U.S. looks to relaunch Africa trade partnerships. Prosper Africa, launched under the first Trump administration, and African Export-Import Bank (Afreximbank) have signed a memorandum of understanding to boost trade and investment between the United States and Africa, mainly within critical minerals and emerging technologies. At the same time, the African Development Bank has signed a $700,000 donor agreement with the U.S. Treasury and Prosper Africa to create a data platform that helps member nations better engage with international credit rating agencies.
FP’s Most Read This Week
Kenya’s foreign work strategy. In Africa is a Country, Naila Aroni argues that the Kenyan government’s policy on exporting its young workers is a flawed quick fix that prioritizes remittances and avoids the need for domestic job creation.
Why land reform fails. In an excerpt of his new book Land Power that was published in Foreign Policy, Michael Albertus notes that land reform efforts in South Africa have suffered repeated failures partly because “Black South Africans are not a monolithic, undifferentiated group,” he writes. “The land restitution commission originally viewed its role as simply transferring plots of land and its job complete once it handed over a farm to a claimant. That narrow focus led to failure among many early land recipients.”
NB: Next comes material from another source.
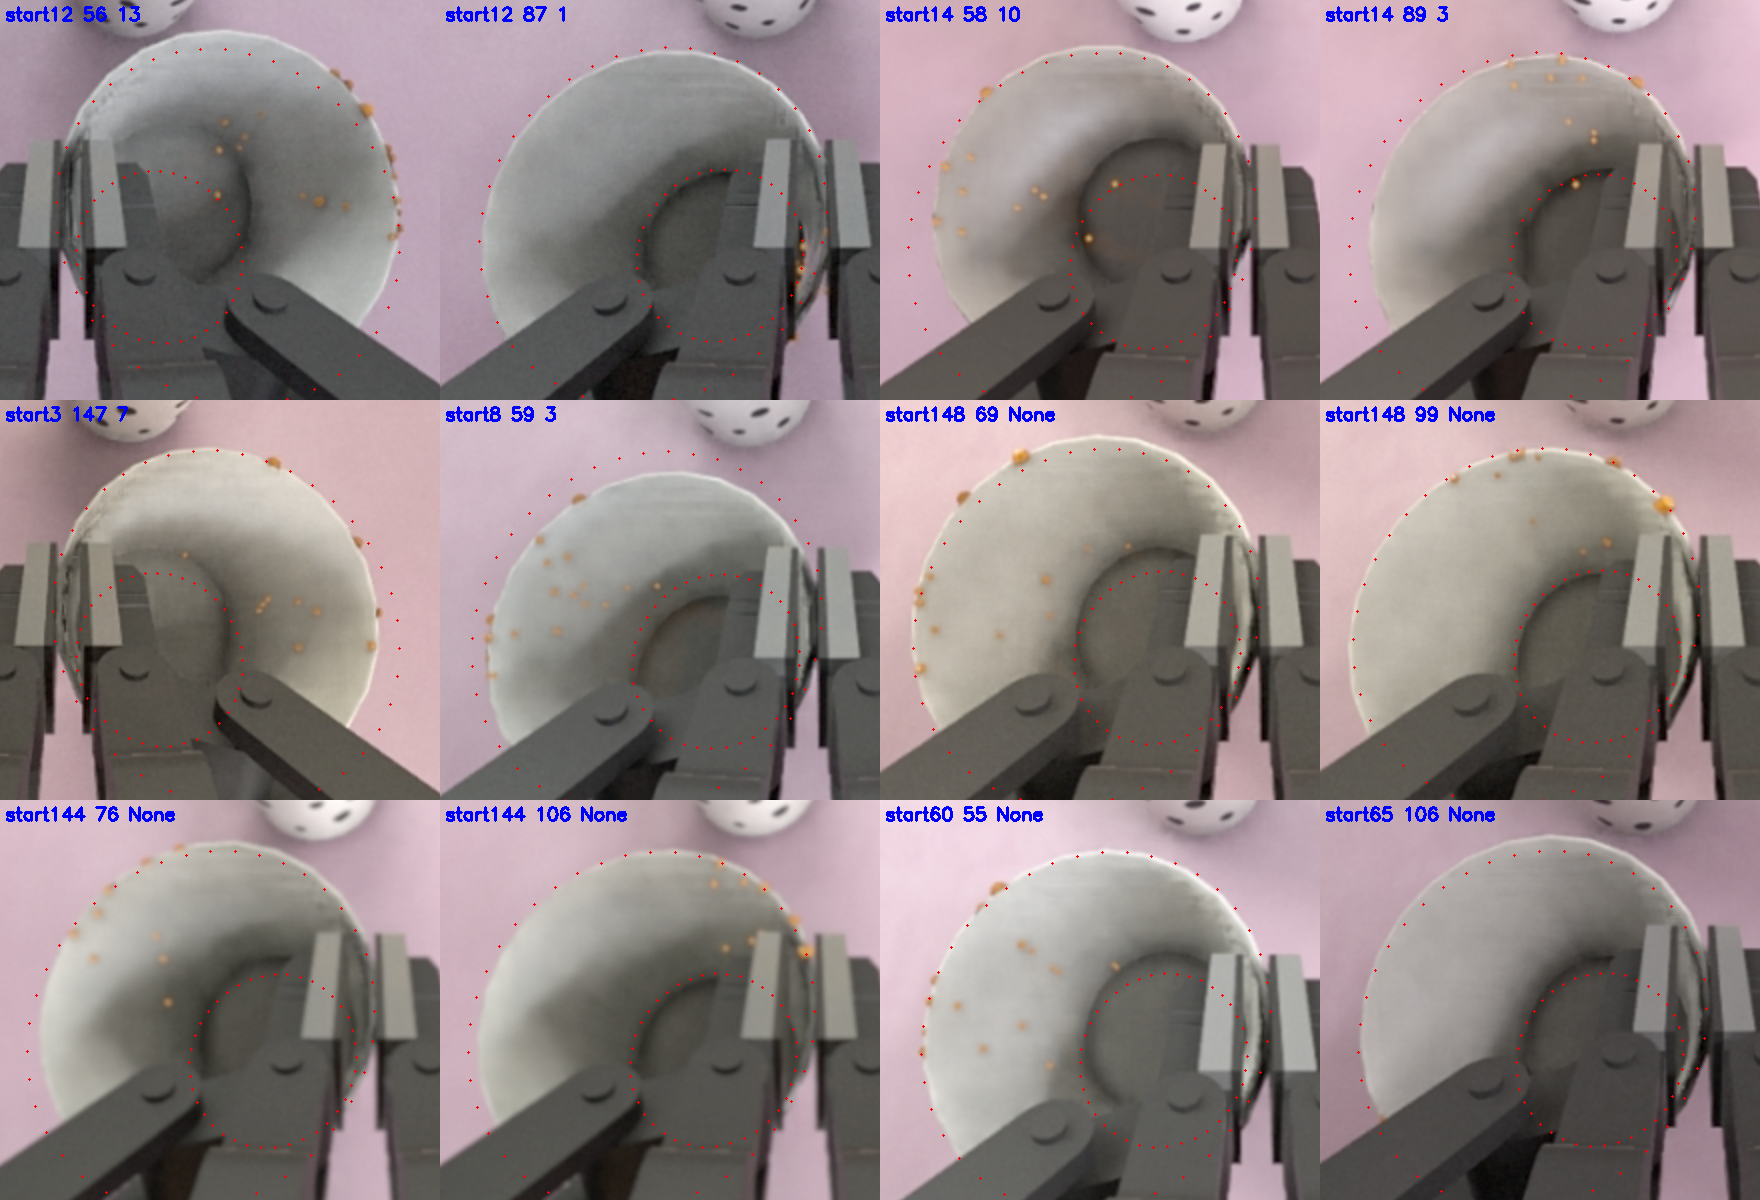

South Africa’s post-apartheid generation. Lynsey Chutel—a New York Times reporter and former FP Africa Brief writer—profiles South African musician Thandiswa Mazwai in the Times. Mazwai rose to prominence as the lead singer of the band Bongo Maffin in the heady post-apartheid days of the 1990s, performing for luminaries such as President Nelson Mandela and Archbishop Desmond Tutu. Mazwai’s lyrics often have a political message, and these days, she is not holding back.
At a post-election gala following the announcement of results last June, she chastised a gathering of politicians in a speech and then “burst into a set of songs whose lyrics, rather than offering light entertainment, instead doubled down on her determination to call out political malpractice. She sang of ‘fools for leaders’ and ‘thieves’ who ‘should leave Parliament,’” Chutel recounts.
“With her music reaching a wide audience and often containing sharp social commentary, Ms. Mazwai has emerged as the voice of a generation born during apartheid’s violent twilight: the first group of Black South Africans to enjoy the freedoms of a democratic South Africa but also to be confronted with its disappointments,” she writes.